Prof. Dr. Zwart meldde verder dat deze afwijking bij kikkers wel vaker wordt gezien en dat hij nu vier verschillende vindplaatsen met in totaal 14 gevallen kende. Daaruit maak ik op dat hij misschien niet met de gevallen uit Kampen, Hardenberg en Hollandscheveld op de hoogte is.
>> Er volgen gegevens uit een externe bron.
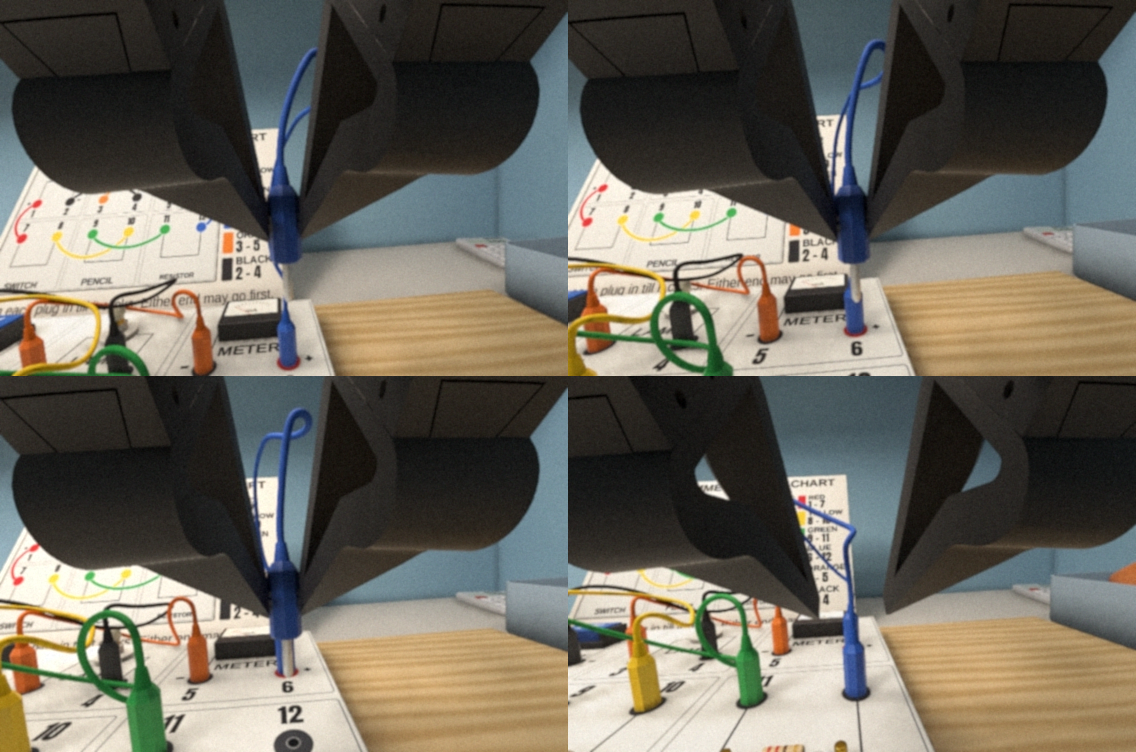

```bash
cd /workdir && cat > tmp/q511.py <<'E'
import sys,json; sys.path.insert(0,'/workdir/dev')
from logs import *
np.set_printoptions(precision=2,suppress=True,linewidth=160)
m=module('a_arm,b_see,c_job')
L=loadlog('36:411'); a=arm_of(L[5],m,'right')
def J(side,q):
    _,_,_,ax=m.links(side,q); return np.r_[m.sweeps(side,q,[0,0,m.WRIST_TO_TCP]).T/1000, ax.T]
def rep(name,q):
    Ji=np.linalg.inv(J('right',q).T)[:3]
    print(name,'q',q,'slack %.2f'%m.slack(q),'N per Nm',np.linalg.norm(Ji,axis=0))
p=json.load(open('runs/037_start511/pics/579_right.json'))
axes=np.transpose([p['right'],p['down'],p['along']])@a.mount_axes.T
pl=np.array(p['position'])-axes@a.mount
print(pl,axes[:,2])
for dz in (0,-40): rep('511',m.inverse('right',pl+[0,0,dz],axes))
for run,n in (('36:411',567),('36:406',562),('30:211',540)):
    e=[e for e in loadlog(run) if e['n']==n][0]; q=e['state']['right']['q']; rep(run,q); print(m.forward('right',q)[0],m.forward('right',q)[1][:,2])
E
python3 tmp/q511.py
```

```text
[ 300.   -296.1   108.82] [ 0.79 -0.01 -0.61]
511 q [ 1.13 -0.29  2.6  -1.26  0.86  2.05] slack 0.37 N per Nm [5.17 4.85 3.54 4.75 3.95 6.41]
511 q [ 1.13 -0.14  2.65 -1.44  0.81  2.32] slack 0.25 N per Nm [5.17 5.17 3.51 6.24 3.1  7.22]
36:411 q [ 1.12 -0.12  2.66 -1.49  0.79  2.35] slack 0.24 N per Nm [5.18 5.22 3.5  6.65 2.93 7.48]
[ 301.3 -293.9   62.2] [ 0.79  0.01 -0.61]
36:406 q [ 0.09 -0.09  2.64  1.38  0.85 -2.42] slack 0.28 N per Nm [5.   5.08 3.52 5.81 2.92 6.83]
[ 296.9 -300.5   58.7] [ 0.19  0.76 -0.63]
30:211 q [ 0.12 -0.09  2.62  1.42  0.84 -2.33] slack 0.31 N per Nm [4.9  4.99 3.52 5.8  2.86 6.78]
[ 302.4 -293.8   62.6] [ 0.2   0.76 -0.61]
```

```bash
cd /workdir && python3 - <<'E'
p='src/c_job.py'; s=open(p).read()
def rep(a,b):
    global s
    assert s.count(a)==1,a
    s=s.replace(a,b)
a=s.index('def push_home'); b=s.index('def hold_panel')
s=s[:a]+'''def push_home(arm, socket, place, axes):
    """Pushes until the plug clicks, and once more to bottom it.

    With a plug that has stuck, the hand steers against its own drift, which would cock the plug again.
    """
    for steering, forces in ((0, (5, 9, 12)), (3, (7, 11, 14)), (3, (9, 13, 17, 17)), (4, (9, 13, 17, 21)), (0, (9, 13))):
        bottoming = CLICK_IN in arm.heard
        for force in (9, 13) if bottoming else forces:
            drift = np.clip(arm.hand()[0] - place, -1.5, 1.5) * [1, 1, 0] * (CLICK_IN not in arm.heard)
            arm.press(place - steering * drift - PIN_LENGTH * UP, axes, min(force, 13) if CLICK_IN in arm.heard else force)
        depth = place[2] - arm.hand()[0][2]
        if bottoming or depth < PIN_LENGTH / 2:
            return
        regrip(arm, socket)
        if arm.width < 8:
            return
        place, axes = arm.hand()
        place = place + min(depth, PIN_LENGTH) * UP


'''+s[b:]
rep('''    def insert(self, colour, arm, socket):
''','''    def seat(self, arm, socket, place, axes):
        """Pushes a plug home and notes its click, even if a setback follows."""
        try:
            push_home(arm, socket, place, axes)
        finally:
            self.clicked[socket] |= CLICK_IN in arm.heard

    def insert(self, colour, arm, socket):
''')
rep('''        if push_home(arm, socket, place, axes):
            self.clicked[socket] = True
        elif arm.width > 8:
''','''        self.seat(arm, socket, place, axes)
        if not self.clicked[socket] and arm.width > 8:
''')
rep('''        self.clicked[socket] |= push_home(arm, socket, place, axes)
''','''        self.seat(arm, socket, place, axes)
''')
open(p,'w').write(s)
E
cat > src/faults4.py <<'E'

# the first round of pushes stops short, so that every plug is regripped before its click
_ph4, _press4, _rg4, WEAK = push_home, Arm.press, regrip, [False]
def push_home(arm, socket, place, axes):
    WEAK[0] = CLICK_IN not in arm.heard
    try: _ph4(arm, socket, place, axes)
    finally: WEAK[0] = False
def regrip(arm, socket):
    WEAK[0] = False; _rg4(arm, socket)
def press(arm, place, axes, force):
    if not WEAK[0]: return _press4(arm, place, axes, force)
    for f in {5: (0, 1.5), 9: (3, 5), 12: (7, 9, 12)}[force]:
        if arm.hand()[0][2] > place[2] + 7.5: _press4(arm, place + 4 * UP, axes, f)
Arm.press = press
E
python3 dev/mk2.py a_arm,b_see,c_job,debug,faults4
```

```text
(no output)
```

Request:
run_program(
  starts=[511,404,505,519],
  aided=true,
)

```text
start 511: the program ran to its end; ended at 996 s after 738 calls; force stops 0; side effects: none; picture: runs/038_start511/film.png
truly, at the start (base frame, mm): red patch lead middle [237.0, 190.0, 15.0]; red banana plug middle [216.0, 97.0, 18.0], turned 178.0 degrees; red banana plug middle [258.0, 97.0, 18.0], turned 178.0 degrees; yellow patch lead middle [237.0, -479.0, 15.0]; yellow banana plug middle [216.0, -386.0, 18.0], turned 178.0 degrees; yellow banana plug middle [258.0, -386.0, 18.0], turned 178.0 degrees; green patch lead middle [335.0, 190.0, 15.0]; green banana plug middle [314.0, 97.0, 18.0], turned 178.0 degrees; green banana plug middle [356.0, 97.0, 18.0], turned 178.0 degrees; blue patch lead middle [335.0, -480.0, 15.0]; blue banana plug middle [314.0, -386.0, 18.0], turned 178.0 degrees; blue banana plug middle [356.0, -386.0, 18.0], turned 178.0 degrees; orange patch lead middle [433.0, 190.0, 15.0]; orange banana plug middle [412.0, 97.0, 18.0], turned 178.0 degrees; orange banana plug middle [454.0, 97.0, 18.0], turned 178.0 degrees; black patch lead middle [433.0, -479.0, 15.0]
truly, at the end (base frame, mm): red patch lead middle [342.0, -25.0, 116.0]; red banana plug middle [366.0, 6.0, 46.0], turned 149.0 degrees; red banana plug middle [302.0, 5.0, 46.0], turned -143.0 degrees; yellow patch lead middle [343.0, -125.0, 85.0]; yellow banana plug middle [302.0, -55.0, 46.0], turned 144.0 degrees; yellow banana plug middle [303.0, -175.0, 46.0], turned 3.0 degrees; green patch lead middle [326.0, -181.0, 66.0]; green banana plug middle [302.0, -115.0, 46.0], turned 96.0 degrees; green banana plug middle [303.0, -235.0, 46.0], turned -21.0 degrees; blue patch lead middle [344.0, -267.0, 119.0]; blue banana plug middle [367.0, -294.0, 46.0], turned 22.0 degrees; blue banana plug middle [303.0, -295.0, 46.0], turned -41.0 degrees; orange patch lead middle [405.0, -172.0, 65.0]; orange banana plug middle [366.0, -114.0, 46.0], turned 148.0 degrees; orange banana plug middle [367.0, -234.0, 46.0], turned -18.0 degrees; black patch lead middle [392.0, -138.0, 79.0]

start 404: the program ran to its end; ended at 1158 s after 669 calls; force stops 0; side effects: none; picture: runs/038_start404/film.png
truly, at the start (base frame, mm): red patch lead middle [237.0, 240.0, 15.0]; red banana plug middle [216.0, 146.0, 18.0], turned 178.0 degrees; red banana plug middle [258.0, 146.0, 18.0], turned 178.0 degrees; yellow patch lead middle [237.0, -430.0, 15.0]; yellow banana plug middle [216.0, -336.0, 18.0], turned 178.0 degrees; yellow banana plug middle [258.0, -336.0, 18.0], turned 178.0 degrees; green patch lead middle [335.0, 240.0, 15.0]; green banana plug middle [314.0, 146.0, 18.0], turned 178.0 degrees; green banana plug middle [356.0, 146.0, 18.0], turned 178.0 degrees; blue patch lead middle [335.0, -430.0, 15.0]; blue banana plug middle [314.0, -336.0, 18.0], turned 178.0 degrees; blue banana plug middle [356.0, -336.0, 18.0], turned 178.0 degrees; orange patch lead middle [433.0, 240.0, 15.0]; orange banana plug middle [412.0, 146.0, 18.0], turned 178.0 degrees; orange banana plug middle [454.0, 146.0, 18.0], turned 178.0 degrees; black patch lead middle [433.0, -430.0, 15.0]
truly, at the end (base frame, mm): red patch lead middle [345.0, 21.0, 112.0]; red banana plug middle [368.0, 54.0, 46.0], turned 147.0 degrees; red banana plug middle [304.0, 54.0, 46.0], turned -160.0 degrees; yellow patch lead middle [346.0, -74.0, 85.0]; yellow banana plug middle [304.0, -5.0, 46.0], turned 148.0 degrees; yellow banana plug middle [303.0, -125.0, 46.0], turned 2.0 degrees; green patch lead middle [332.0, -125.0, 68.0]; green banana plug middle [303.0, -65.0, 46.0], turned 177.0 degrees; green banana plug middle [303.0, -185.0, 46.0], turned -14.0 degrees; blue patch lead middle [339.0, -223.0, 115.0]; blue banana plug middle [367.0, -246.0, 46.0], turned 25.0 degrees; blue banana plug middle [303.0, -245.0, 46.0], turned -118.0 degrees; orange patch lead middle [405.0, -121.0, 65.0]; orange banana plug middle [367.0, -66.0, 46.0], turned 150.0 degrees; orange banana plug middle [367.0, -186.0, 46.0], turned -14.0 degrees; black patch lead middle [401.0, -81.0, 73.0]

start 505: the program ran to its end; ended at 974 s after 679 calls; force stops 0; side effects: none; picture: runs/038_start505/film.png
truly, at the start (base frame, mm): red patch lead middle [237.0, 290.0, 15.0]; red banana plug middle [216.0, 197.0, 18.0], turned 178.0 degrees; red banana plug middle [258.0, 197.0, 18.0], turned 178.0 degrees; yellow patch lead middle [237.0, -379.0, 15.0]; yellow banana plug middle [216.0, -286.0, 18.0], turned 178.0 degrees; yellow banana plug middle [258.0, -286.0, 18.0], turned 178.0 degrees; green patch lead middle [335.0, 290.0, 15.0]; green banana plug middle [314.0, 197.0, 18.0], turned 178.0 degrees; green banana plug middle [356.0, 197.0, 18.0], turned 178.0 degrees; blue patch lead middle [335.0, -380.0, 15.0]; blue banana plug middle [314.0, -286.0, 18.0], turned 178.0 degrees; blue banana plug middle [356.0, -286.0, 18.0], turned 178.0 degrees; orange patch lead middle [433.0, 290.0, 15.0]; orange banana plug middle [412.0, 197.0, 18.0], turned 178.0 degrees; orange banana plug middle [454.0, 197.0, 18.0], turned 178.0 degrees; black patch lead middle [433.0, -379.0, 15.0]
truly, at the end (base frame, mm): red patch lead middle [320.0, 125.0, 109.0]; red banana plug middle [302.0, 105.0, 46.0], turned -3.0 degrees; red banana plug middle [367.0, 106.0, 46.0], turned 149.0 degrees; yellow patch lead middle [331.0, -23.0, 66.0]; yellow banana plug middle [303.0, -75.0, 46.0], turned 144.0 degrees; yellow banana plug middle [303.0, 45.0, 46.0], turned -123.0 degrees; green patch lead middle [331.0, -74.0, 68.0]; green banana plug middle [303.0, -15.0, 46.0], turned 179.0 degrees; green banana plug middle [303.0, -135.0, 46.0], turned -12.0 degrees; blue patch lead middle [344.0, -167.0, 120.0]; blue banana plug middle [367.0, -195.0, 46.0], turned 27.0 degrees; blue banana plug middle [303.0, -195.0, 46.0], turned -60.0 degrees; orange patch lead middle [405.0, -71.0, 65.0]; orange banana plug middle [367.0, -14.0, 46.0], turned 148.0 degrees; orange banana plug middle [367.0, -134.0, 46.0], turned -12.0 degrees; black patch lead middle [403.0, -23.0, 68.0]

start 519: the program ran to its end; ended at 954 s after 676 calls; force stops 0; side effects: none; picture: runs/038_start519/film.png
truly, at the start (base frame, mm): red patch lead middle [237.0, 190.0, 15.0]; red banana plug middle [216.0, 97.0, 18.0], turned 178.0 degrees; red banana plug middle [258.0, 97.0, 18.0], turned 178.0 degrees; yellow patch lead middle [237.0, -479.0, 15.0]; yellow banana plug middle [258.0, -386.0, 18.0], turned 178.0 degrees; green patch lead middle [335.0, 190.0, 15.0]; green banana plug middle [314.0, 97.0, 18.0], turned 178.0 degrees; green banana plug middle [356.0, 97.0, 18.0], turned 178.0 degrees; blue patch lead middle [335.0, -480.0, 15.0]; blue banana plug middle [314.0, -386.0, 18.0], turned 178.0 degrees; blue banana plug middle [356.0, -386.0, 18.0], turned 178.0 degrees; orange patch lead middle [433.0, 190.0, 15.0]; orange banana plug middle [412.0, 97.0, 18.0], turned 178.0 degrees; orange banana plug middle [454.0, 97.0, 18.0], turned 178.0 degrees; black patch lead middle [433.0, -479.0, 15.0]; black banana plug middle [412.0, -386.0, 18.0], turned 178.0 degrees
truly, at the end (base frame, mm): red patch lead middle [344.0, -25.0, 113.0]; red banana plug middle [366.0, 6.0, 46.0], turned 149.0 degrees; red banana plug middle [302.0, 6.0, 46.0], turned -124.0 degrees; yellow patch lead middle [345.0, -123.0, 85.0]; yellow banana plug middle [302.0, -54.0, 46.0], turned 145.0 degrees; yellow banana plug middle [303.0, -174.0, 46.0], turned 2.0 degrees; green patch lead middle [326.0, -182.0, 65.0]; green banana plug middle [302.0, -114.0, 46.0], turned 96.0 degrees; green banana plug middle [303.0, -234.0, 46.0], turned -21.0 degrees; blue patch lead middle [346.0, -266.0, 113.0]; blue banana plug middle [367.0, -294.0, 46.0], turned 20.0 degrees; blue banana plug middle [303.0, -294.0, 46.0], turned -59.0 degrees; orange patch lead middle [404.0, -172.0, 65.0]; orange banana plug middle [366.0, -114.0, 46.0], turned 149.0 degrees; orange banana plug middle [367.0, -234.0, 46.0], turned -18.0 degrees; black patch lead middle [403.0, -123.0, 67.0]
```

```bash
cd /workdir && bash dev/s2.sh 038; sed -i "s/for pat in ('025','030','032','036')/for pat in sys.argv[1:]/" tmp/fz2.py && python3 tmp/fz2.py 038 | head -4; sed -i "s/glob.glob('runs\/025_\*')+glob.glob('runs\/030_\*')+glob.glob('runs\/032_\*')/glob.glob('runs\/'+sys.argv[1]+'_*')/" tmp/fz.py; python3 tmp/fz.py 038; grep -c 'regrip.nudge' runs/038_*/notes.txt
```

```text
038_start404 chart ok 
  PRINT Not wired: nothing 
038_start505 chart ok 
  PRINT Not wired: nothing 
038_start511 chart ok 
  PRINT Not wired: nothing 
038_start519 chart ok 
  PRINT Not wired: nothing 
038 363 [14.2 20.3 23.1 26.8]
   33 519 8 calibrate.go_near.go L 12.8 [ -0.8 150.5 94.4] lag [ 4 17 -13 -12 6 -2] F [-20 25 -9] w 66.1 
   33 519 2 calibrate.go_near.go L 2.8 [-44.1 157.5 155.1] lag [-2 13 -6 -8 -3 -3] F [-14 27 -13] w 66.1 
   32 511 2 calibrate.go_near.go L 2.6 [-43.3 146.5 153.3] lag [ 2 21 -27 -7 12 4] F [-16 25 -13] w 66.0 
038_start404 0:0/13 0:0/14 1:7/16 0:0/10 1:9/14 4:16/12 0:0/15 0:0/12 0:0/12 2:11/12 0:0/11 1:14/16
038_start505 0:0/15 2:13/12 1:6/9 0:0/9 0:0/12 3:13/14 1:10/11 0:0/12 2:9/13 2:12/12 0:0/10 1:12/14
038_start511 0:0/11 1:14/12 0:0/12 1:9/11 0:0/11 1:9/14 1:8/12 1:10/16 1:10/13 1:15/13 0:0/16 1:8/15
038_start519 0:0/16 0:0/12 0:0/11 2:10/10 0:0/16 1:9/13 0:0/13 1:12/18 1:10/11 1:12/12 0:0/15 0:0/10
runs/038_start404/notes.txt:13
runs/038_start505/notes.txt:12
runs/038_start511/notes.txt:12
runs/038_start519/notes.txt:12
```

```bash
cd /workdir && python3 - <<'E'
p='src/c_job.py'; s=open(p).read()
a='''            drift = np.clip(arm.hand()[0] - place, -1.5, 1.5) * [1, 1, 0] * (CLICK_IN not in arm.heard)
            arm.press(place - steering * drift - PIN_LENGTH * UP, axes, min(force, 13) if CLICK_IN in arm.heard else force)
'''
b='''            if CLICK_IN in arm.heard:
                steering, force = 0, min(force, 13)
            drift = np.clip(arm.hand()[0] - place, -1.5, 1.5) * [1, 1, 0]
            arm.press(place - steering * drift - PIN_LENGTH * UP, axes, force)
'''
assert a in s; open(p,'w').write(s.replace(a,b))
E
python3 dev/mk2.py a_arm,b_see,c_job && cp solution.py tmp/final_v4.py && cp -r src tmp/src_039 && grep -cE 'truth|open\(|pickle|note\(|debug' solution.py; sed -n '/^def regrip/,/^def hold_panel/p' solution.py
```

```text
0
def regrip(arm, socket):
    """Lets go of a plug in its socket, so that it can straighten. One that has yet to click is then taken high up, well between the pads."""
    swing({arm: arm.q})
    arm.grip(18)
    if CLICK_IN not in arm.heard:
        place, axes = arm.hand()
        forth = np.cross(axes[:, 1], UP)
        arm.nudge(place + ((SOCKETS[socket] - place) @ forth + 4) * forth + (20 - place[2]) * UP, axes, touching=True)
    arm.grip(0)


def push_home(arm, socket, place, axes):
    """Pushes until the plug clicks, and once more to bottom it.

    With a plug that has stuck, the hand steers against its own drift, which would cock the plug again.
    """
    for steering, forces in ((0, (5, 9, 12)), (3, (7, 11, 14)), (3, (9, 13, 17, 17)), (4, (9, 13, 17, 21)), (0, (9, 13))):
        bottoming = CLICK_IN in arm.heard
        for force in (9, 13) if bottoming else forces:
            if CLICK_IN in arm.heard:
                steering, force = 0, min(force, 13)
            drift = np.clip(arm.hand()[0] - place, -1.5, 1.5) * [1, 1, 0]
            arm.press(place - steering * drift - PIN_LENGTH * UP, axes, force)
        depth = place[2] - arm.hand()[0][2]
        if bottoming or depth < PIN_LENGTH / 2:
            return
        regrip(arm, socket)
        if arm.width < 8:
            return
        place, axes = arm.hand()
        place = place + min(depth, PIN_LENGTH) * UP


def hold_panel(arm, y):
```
Over de erfelijkheid valt niets te zeggen, volgens de heer Zwart. Hij denkt dat het niet van betekenis is voor de kikkerstand. In de natuur zullen deze kikkertjes doodgaan nog voor ze tot voortplanting komen.
Naschrift van de redactie
Meetnet amfibieen RAVON
Zoals Jelle reeds beschreef zijn 'softenon'-achtige vergroeiingen van de ledematen van kikkers een bekend fenomeen, waar al veel onderzoek aan is gedaan. Het meest recente onderzoek toont aan dat een groot deel van deze gevallen te verklaren is doorat de kikkervisjes geinfecteerd zijn met een trematode platworm Ribeiroia ondatrae. De larven van deze platworm dringen de kikkervisjes binnen in de omgeving van de bekkengordel. Daar vormen ze cysten die de normale ontwikkeling van de achterpoten verstoort. Doordat deze kikkertjes zich slecht kunnen voortbewegen, zullen ze snel ten prooi vallen aan vogels zoals bijvoorbeeld Reigers. In de vogel kan de platworm volwassen worden en zich voortplanten. De larven van de platworm worden via uitwerpselen van de vogel verspreid en zullen via een waterslak als tussengastheer nieuwe kikkervisjes kunnen besmetten.
Oorzaak toename
Waarom een infectie met Ribeiroia tegenwoordig vaker voorkomt dan vroeger blijft nu nog gissen en is voer voor verder onderzoek. Mogelijk dat de vermesting van het oppervlaktewater een rol speelt, waardoor algenbloei toeneemt evenals de slakkenpulatie, de andere tussengastheer. Maar het kan ook zijn dat de kikkervisjes reeds door andere oorzaken verzwakt zijn door bijvoorbeeld toxische stoffen in het milieu, waardoor ze makkelijker door de platworm geinfecteerd kunnen worden.
Of een infectie van Ribeiroia ook de botvergroeiing van de kikkertjes uit Kortezwaag kan verklaren staat niet vast. Waarschijnlijk zijn er meer oorzaken aan te wijzen voor mismaakte ledematen.